Response to reviewer2.

I am glad to see that the authors were able to quickly modify the text to address most of the concerns I raised in my last review.

(Addition) To explain why fbn11-1 has a weaker phenotype than fbn11-2 mutant in the mannitol and NaCl medium, we have identified the truncated FBN11 transcript generated by T-DNA insertion. Please see the newly added Figure S6. Along with this I have added lines at L444-446 as “This phenomenon suggests the possibility that truncated FBN11 produced by T-DNA insertion in fbn11-1 may play an incomplete role (Figure S6).”

My only major remaining concern is the use of eIF4a as a reference gene for RT-qPCR.  The reference cited in the response to my review does not, in fact, use comparable conditions--that paper measured responses to phytohormones (GA and ABA).  Indeed, eIF4a expression is not affected by GA and only slightly affected by ABA (<1.5-fold change in expression), whereas eIF4a expression is significantly affected by NaCl and mannitol at the concentrations used in this manuscript.  The panel shown in the response to reviewers was not a quantitative PCR, nor even a semi-quantitative PCR (which would have minimal DNA to visualize a band), but appears to be an end-point PCR--which does not accurately reflect changes in mRNA levels.

Therefore, again, I strongly urge the researchers to repeat the experiment with an additional reference gene. If that is absolutely impossible, then I recommend at least noting in the text, throughout, including in figures, that expression is relative to eIF4a (so that readers know to interpret the results not as absolute values, but as relative effects).

(Answer) Thank you for your attentive review.

After comparing the results of Figure 5b with the results of the Arabidopsis gene expression atlas (eFP browser), it was confirmed that there was a difference in the expression pattern of FBN11 in 6 hr of NaCl. So, as you pointed out, we described in the results on page 10 at L333-338 as “When wild-type plants were treated with 150 mM NaCl, the expression of FBN11 was decreased at 6 hr (Figure 5B), but a contrast pattern appears in the Arabidopsis gene expression atlas (eFP browser) under the same conditions that showed an induced expression (Figure S3).
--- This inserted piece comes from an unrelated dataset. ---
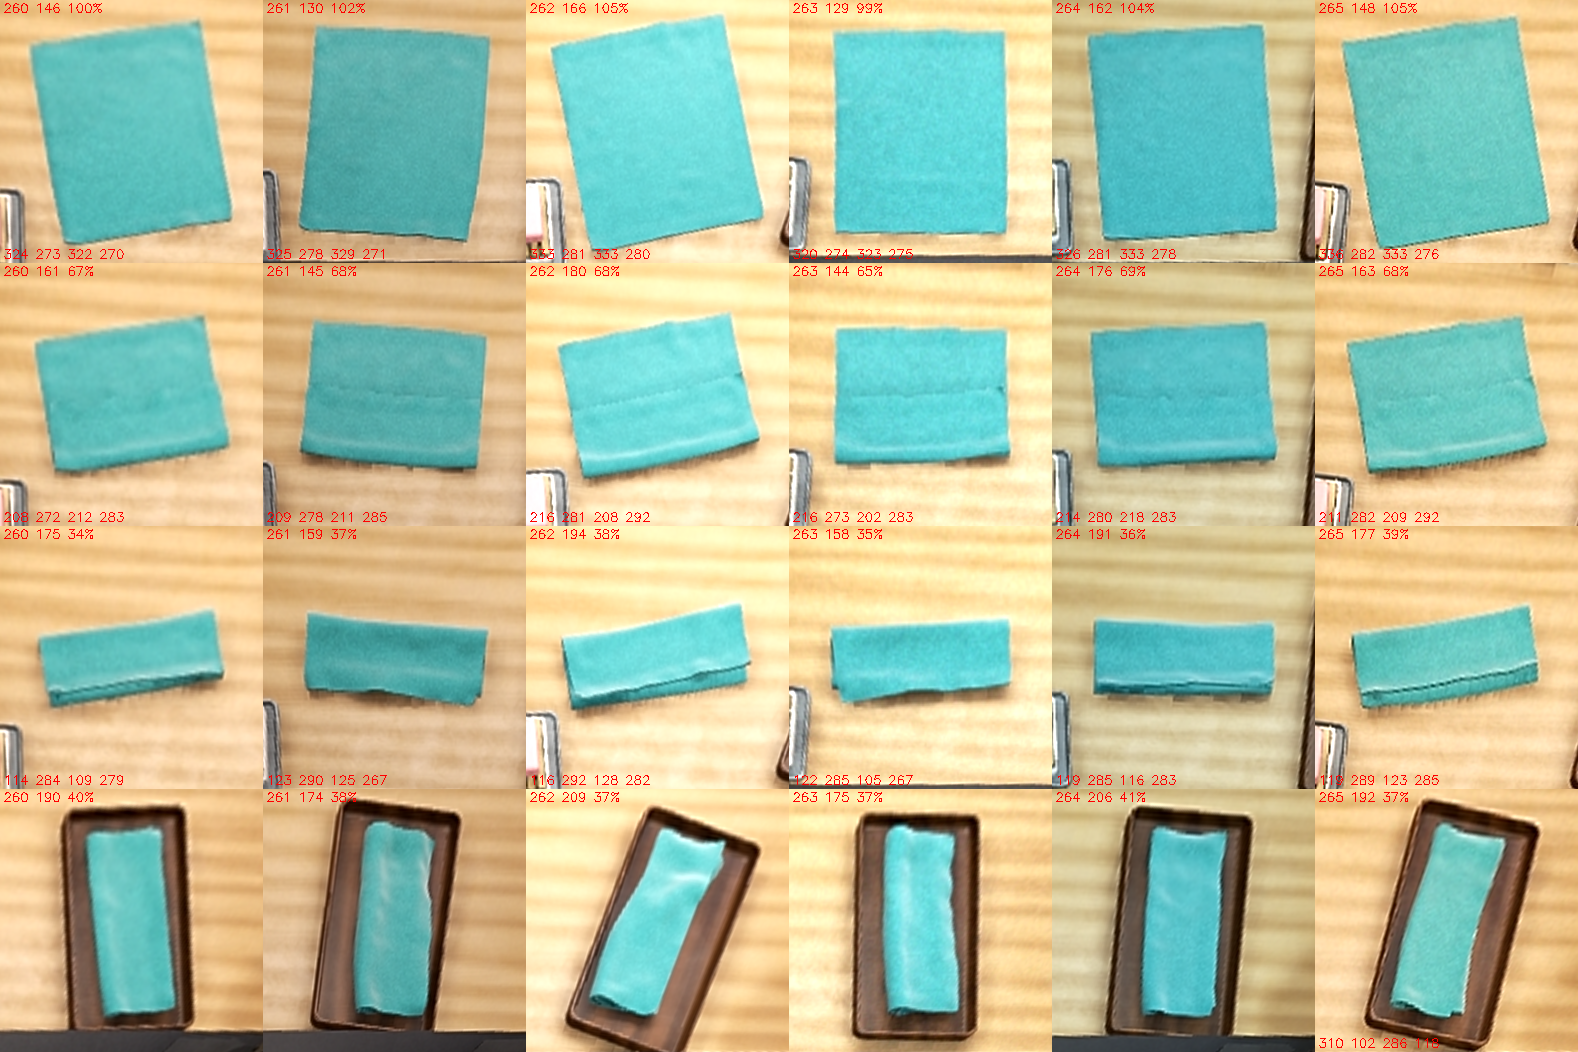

The difference between these two experiments cannot rule out the possibility that the expression of the AteIF4a internal control gene was affected by NaCl treatment”.

We have also added few lines at L496-498 in the legend of figure 9 as “To determine the internal control for qRT-PCR analysis, the unaffected expression pattern of the AtelF4 gene was checked in wild-type and fbn11 mutant seed germination under mannitol treatment conditions (Figure S7)”.